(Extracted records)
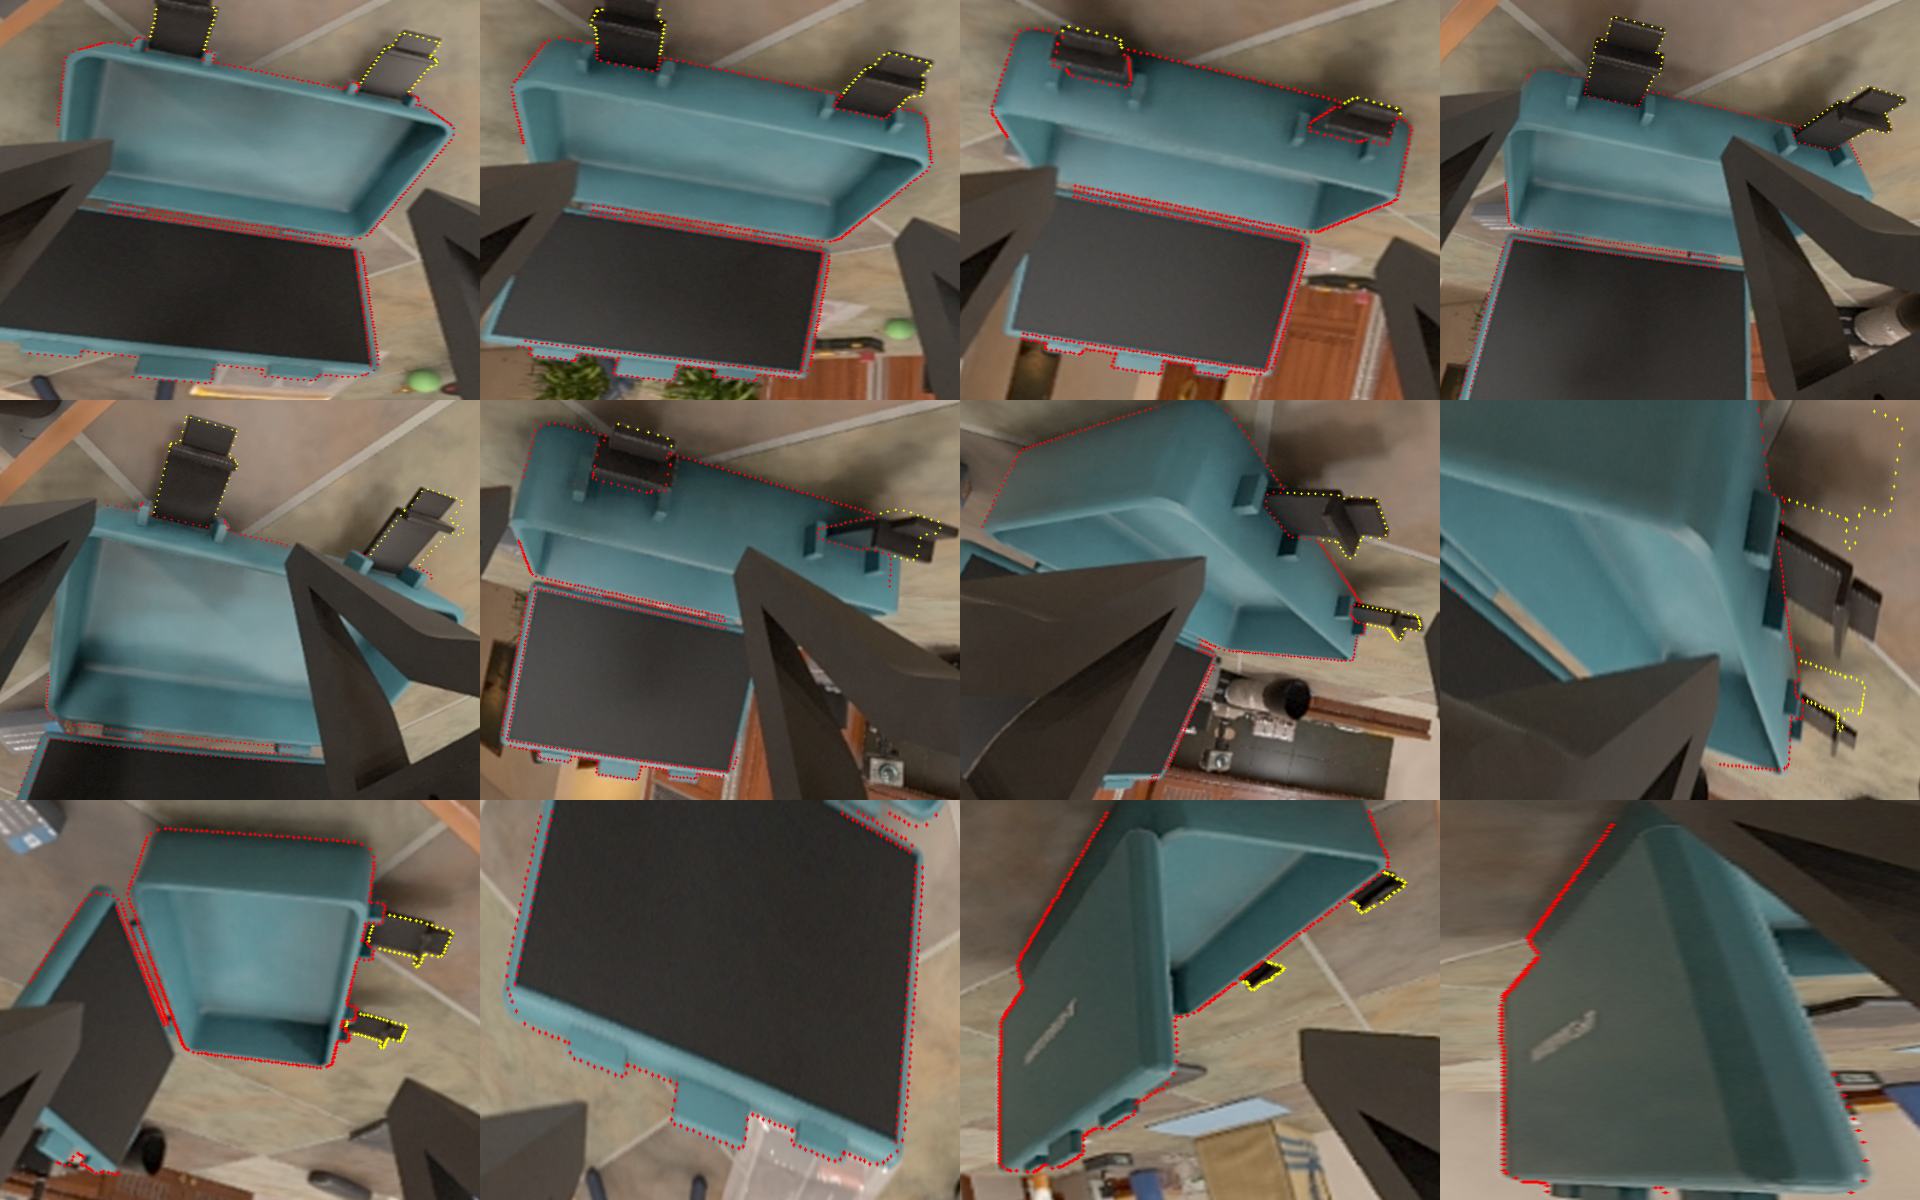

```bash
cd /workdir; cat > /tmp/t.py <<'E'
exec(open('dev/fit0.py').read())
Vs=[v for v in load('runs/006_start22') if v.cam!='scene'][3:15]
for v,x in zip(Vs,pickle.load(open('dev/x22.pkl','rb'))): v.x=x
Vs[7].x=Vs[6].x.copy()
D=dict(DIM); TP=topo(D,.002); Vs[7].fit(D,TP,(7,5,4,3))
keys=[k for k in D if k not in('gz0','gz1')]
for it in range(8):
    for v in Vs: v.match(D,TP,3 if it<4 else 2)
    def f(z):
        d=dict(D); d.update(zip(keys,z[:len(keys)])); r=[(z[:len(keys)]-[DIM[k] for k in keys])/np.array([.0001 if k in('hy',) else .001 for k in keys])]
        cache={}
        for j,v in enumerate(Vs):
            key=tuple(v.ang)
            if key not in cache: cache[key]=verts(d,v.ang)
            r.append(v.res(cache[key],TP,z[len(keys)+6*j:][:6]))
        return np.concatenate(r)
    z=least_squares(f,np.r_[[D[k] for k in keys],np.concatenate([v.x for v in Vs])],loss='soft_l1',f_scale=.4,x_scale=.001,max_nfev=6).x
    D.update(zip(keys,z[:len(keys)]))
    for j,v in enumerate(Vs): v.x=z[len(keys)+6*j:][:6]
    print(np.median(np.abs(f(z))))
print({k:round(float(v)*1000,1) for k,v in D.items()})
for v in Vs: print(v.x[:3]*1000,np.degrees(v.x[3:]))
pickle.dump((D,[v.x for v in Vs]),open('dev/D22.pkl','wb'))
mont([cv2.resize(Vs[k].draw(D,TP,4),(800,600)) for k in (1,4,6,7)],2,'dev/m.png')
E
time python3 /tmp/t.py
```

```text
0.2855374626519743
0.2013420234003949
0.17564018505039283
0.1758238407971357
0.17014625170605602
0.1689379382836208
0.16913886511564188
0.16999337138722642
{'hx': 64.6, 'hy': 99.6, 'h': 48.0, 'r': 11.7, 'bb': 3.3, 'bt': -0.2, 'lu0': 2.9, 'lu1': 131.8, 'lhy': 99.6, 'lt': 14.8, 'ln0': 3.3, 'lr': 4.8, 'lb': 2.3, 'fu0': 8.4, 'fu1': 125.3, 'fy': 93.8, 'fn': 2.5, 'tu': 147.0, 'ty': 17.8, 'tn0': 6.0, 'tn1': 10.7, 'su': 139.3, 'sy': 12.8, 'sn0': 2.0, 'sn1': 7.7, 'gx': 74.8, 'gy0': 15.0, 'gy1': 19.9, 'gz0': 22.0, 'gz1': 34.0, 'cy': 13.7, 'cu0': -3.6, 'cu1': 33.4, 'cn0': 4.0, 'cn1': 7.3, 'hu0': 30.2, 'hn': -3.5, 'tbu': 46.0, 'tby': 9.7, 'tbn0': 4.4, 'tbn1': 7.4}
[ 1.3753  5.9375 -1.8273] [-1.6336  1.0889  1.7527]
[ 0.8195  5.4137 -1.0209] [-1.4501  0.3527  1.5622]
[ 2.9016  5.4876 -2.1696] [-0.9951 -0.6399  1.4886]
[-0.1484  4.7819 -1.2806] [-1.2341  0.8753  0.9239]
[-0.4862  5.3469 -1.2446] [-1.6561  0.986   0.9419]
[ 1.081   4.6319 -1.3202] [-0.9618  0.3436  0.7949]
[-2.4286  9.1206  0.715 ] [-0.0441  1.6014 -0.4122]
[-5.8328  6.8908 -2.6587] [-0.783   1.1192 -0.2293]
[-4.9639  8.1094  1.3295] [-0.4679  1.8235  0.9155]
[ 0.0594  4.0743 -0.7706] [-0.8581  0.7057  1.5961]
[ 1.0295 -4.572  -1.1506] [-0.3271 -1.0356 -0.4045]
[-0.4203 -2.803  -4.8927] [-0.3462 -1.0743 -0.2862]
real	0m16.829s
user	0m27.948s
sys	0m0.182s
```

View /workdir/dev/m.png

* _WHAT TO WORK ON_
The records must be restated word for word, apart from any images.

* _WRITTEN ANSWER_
```bash
cd /workdir; cat > /tmp/t.py <<'E'
exec(open('dev/fit0.py').read())
Vs=[v for v in load('runs/006_start22') if v.cam!='scene'][3:15]
for v,x in zip(Vs,pickle.load(open('dev/x22.pkl','rb'))): v.x=x
Vs[7].x=Vs[6].x.copy()
D=dict(DIM); TP=topo(D,.002); Vs[7].fit(D,TP,(7,5,4,3))
keys=[k for k in D if k not in('gz0','gz1')]
for it in range(8):
    for v in Vs: v.match(D,TP,3 if it<4 else 2)
    def f(z):
        d=dict(D); d.update(zip(keys,z[:len(keys)])); r=[(z[:len(keys)]-[DIM[k] for k in keys])/np.array([.0001 if k in('hy',) else .001 for k in keys])]
        cache={}
        for j,v in enumerate(Vs):
            key=tuple(v.ang)
            if key not in cache: cache[key]=verts(d,v.ang)
            r.append(v.res(cache[key],TP,z[len(keys)+6*j:][:6]))
        return np.concatenate(r)
    z=least_squares(f,np.r_[[D[k] for k in keys],np.concatenate([v.x for v in Vs])],loss='soft_l1',f_scale=.4,x_scale=.001,max_nfev=6).x
    D.update(zip(keys,z[:len(keys)]))
    for j,v in enumerate(Vs): v.x=z[len(keys)+6*j:][:6]
    print(np.median(np.abs(f(z))))
print({k:round(float(v)*1000,1) for k,v in D.items()})
for v in Vs: print(v.x[:3]*1000,np.degrees(v.x[3:]))
pickle.dump((D,[v.x for v in Vs]),open('dev/D22.pkl','wb'))
mont([cv2.resize(Vs[k].draw(D,TP,4),(800,600)) for k in (1,4,6,7)],2,'dev/m.png')
E
time python3 /tmp/t.py
```

```text
0.2855374626519743
0.2013420234003949
0.17564018505039283
0.1758238407971357
0.17014625170605602
0.1689379382836208
0.16913886511564188
0.16999337138722642
{'hx': 64.6, 'hy': 99.6, 'h': 48.0, 'r': 11.7, 'bb': 3.3, 'bt': -0.2, 'lu0': 2.9, 'lu1': 131.8, 'lhy': 99.6, 'lt': 14.8, 'ln0': 3.3, 'lr': 4.8, 'lb': 2.3, 'fu0': 8.4, 'fu1': 125.3, 'fy': 93.8, 'fn': 2.5, 'tu': 147.0, 'ty': 17.8, 'tn0': 6.0, 'tn1': 10.7, 'su': 139.3, 'sy': 12.8, 'sn0': 2.0, 'sn1': 7.7, 'gx': 74.8, 'gy0': 15.0, 'gy1': 19.9, 'gz0': 22.0, 'gz1': 34.0, 'cy': 13.7, 'cu0': -3.6, 'cu1': 33.4, 'cn0': 4.0, 'cn1': 7.3, 'hu0': 30.2, 'hn': -3.5, 'tbu': 46.0, 'tby': 9.7, 'tbn0': 4.4, 'tbn1': 7.4}
[ 1.3753  5.9375 -1.8273] [-1.6336  1.0889  1.7527]
[ 0.8195  5.4137 -1.0209] [-1.4501  0.3527  1.5622]
[ 2.9016  5.4876 -2.1696] [-0.9951 -0.6399  1.4886]
[-0.1484  4.7819 -1.2806] [-1.2341  0.8753  0.9239]
[-0.4862  5.3469 -1.2446] [-1.6561  0.986   0.9419]
[ 1.081   4.6319 -1.3202] [-0.9618  0.3436  0.7949]
[-2.4286  9.1206  0.715 ] [-0.0441  1.6014 -0.4122]
[-5.8328  6.8908 -2.6587] [-0.783   1.1192 -0.2293]
[-4.9639  8.1094  1.3295] [-0.4679  1.8235  0.9155]
[ 0.0594  4.0743 -0.7706] [-0.8581  0.7057  1.5961]
[ 1.0295 -4.572  -1.1506] [-0.3271 -1.0356 -0.4045]
[-0.4203 -2.803  -4.8927] [-0.3462 -1.0743 -0.2862]
real	0m16.829s
user	0m27.948s
sys	0m0.182s
```

View /workdir/dev/m.png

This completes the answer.